The Diagnostic Trap in Radiation-Induced Mesothelioma: Kinetic-Morphological Decoupling Masks Molecular Aggression.

Background: In malignant pleural mesothelioma, epithelioid histology is traditionally considered a favorable prognostic marker. However, it remains clinically undetermined whether the intensity of an oncogenic insult can disrupt this link. Radiation-induced cases serve as an unconfounded biological model to dissect such trajectories masked by asbestos confounding. Methods: We performed an Individual Patient Data (IPD) synthesis of 20 strictly asbestos-unexposed human cases, applying clinically established dose stratification (intermediate: 20-45 Gy vs. high: >45 Gy). To confirm the observed pattern, we examined data from 829 dogs in the Colorado State University (CSU) Beagle Study.

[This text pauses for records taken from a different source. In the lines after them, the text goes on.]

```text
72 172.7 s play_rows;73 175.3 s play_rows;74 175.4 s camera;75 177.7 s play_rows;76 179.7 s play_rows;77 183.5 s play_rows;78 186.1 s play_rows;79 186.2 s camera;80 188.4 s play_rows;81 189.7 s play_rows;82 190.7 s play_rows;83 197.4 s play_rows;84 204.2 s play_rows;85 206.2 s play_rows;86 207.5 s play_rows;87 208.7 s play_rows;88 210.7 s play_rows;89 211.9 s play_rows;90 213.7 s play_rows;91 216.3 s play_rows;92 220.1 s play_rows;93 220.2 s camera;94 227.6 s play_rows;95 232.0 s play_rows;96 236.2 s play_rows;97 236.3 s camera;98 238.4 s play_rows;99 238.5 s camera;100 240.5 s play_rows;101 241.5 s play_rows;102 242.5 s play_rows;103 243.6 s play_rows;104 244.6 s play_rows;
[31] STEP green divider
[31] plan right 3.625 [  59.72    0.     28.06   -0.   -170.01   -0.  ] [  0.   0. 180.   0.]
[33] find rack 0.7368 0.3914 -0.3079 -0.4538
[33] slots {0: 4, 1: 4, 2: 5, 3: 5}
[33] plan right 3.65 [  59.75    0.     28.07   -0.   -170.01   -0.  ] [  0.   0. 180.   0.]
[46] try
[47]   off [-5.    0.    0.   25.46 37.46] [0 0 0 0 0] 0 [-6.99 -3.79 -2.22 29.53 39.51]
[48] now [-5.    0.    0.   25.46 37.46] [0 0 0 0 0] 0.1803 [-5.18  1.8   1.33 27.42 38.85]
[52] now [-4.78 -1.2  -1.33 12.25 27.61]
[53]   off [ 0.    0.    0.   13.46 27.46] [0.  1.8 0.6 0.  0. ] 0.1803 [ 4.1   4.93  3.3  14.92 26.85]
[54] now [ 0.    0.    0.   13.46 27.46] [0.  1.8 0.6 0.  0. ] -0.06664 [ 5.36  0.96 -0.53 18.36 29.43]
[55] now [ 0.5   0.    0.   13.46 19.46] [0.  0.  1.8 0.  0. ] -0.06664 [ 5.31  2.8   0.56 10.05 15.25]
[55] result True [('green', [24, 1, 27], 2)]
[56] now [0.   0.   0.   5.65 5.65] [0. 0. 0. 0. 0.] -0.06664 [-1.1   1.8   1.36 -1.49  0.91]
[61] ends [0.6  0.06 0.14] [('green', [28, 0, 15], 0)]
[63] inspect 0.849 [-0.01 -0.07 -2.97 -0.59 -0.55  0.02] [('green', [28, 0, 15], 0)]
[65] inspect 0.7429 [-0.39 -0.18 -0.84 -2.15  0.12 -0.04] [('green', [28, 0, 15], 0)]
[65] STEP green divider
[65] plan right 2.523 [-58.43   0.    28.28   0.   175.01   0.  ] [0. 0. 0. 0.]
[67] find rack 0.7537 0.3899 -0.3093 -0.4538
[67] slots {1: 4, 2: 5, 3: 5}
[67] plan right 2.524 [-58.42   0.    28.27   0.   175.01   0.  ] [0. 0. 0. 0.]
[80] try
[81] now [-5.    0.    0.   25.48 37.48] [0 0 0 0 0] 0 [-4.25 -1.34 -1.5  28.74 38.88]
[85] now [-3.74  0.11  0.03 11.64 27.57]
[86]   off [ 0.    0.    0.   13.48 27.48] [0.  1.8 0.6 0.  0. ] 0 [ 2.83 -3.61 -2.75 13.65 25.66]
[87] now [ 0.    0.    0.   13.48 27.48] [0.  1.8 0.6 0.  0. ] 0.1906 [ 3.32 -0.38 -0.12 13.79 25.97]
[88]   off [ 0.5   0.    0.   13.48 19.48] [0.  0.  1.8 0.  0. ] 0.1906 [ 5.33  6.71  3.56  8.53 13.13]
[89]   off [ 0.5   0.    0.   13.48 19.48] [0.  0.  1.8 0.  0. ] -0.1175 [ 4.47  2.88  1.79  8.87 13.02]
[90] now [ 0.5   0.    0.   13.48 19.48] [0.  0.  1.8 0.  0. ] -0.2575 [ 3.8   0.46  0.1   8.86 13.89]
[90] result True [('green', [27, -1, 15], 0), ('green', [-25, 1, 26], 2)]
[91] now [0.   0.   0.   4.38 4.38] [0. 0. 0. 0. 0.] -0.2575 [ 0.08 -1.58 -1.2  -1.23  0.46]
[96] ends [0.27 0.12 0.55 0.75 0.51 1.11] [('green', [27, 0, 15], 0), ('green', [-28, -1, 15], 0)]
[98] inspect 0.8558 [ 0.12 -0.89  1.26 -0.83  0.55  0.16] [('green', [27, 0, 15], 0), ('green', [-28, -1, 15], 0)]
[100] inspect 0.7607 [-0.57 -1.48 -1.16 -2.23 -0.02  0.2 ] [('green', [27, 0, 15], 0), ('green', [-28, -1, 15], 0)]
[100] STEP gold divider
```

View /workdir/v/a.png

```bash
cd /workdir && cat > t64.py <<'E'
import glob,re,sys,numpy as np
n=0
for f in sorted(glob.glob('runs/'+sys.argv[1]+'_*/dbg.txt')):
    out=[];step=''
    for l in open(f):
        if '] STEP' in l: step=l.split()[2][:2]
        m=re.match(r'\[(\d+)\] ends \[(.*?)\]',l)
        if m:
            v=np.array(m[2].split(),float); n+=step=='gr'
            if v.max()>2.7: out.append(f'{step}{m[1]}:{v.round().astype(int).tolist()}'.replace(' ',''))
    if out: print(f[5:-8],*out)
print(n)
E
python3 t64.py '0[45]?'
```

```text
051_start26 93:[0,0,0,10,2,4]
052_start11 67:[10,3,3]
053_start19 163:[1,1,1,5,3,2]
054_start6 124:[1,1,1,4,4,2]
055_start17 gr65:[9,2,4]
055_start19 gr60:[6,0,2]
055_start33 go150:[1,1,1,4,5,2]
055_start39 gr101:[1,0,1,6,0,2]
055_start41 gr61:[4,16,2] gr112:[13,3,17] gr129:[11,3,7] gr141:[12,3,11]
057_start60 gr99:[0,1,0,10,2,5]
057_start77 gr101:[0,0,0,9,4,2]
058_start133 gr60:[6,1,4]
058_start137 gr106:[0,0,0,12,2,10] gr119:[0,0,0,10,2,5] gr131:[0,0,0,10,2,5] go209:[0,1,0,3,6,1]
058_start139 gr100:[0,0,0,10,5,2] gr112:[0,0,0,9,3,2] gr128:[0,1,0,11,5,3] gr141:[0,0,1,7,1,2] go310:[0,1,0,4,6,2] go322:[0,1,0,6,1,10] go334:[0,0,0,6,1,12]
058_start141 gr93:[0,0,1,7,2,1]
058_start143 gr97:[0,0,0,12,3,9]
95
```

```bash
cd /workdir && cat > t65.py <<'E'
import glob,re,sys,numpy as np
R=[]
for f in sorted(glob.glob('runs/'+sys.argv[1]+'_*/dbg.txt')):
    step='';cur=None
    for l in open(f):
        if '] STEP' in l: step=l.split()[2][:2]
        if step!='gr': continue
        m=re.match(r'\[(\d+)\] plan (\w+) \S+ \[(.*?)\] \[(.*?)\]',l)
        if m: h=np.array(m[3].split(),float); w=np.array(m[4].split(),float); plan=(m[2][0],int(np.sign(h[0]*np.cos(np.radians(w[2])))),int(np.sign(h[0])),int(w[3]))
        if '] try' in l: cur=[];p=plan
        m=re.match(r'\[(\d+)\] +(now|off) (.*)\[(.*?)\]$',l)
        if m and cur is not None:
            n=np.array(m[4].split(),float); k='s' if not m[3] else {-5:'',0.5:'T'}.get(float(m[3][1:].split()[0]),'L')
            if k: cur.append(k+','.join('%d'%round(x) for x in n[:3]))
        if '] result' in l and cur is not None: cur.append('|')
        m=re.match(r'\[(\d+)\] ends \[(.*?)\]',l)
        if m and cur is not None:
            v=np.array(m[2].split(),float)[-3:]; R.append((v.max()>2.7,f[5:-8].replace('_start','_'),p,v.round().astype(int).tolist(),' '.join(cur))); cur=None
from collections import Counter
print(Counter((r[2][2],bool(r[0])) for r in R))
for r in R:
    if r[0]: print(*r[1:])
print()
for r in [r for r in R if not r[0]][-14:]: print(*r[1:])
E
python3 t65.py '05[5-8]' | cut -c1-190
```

Results: In the intermediate-dose group (n = 13), a significant positive correlation persisted between age at radiotherapy and the latent period (ρ = 0.567, p = 0.043). Conversely, high-dose exposure (>45 Gy) showed a disruption of this age-dependent pattern, with a trend toward inverse correlation (ρ = -0.754, p = 0.084). Interaction analysis confirmed a statistically significant divergence between these dose-dependent trends (p = 0.005). The CSU Beagle Study (n = 829) demonstrated the physical basis of this phenomenon: in the canine model, high-dose exposure (≥0.74 Gy) triggered a "Step-Jump" in cumulative incidence (30.4% at 0.5 years), indicating instantaneous carcinogenic onset distinct from cumulative biological aging. Conclusions: This kinetic divergence points to a "Diagnostic Trap." We propose a 'Single- to Double-Brake' framework where intermediate doses preserve age-dependent progression, whereas high doses likely trigger catastrophic genomic failure (chromothripsis) that bypasses the time required for morphological dedifferentiation. Consequently, morphologically indolent epithelioid tumors in high-dose survivors may harbor aggressive molecular profiles not predicted by histology alone, necessitating risk-stratified precision surveillance.